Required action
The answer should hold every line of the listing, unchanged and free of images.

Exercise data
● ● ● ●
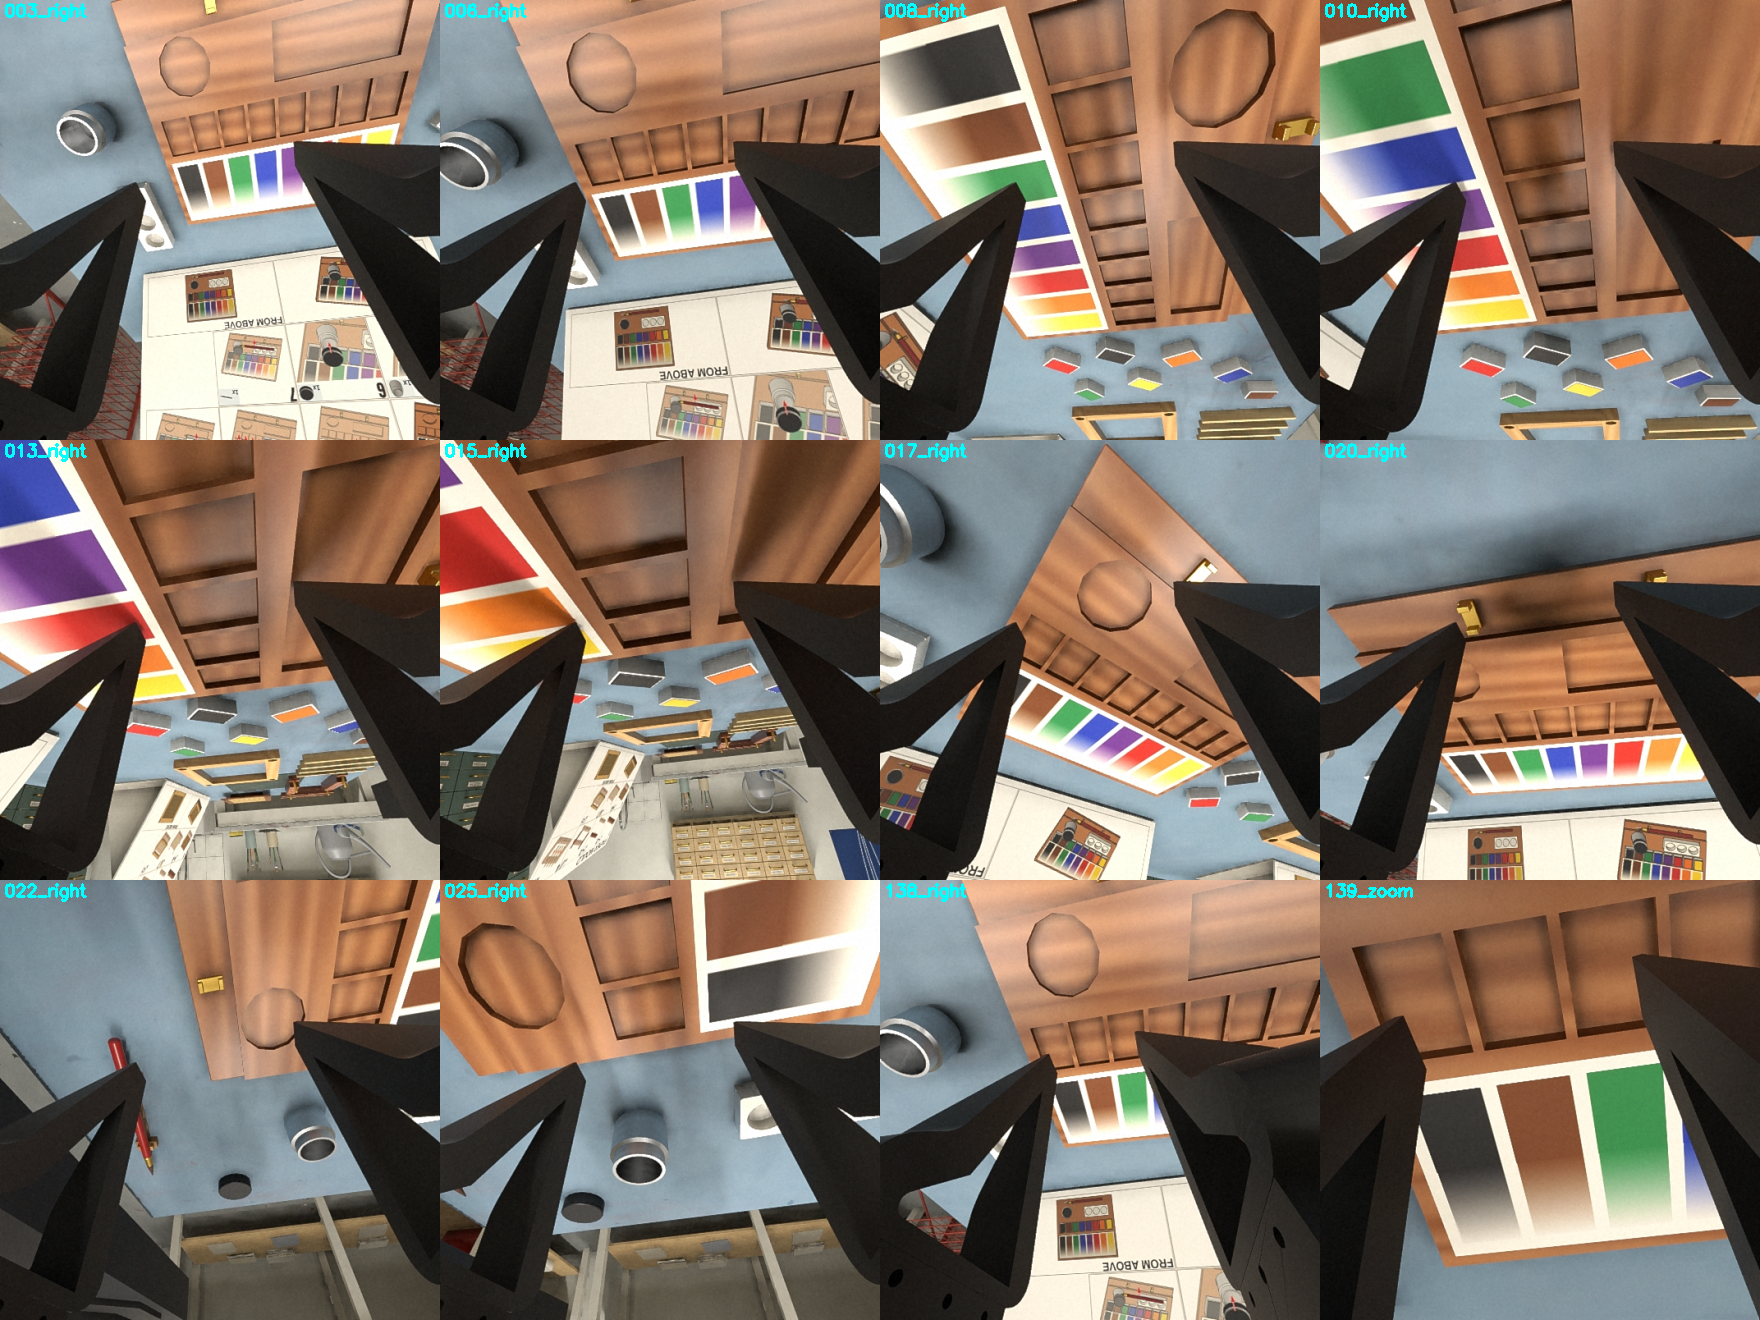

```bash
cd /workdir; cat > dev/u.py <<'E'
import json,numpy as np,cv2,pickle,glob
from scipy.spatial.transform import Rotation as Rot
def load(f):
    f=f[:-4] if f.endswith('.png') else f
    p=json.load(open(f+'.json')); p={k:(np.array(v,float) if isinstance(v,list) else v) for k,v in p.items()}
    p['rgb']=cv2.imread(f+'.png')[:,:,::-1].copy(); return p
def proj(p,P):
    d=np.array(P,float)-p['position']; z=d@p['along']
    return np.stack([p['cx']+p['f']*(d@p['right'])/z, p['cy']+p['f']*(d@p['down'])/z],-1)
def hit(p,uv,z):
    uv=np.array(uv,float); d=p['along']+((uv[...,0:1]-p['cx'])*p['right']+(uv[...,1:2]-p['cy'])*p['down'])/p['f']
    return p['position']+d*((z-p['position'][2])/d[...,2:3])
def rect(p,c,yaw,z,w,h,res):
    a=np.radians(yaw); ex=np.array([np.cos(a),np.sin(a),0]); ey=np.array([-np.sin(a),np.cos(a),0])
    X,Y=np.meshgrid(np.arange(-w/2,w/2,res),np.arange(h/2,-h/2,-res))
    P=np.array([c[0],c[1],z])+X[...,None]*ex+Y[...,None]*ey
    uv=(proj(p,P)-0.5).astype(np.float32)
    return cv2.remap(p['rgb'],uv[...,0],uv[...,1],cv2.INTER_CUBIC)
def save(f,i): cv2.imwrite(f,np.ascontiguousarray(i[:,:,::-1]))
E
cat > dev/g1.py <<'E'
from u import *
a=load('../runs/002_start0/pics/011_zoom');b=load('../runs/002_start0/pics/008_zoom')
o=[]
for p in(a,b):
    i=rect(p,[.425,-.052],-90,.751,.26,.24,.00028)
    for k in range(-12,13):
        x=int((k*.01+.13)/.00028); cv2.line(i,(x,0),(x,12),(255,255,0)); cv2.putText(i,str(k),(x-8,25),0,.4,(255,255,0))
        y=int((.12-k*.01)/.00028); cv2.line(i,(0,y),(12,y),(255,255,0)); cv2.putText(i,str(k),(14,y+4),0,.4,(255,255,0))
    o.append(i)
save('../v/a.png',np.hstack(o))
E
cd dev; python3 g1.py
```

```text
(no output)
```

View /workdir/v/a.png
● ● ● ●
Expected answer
```bash
cd /workdir; cat > dev/u.py <<'E'
import json,numpy as np,cv2,pickle,glob
from scipy.spatial.transform import Rotation as Rot
def load(f):
    f=f[:-4] if f.endswith('.png') else f
    p=json.load(open(f+'.json')); p={k:(np.array(v,float) if isinstance(v,list) else v) for k,v in p.items()}
    p['rgb']=cv2.imread(f+'.png')[:,:,::-1].copy(); return p
def proj(p,P):
    d=np.array(P,float)-p['position']; z=d@p['along']
    return np.stack([p['cx']+p['f']*(d@p['right'])/z, p['cy']+p['f']*(d@p['down'])/z],-1)
def hit(p,uv,z):
    uv=np.array(uv,float); d=p['along']+((uv[...,0:1]-p['cx'])*p['right']+(uv[...,1:2]-p['cy'])*p['down'])/p['f']
    return p['position']+d*((z-p['position'][2])/d[...,2:3])
def rect(p,c,yaw,z,w,h,res):
    a=np.radians(yaw); ex=np.array([np.cos(a),np.sin(a),0]); ey=np.array([-np.sin(a),np.cos(a),0])
    X,Y=np.meshgrid(np.arange(-w/2,w/2,res),np.arange(h/2,-h/2,-res))
    P=np.array([c[0],c[1],z])+X[...,None]*ex+Y[...,None]*ey
    uv=(proj(p,P)-0.5).astype(np.float32)
    return cv2.remap(p['rgb'],uv[...,0],uv[...,1],cv2.INTER_CUBIC)
def save(f,i): cv2.imwrite(f,np.ascontiguousarray(i[:,:,::-1]))
E
cat > dev/g1.py <<'E'
from u import *
a=load('../runs/002_start0/pics/011_zoom');b=load('../runs/002_start0/pics/008_zoom')
o=[]
for p in(a,b):
    i=rect(p,[.425,-.052],-90,.751,.26,.24,.00028)
    for k in range(-12,13):
        x=int((k*.01+.13)/.00028); cv2.line(i,(x,0),(x,12),(255,255,0)); cv2.putText(i,str(k),(x-8,25),0,.4,(255,255,0))
        y=int((.12-k*.01)/.00028); cv2.line(i,(0,y),(12,y),(255,255,0)); cv2.putText(i,str(k),(14,y+4),0,.4,(255,255,0))
    o.append(i)
save('../v/a.png',np.hstack(o))
E
cd dev; python3 g1.py
```

```text
(no output)
```

View /workdir/v/a.png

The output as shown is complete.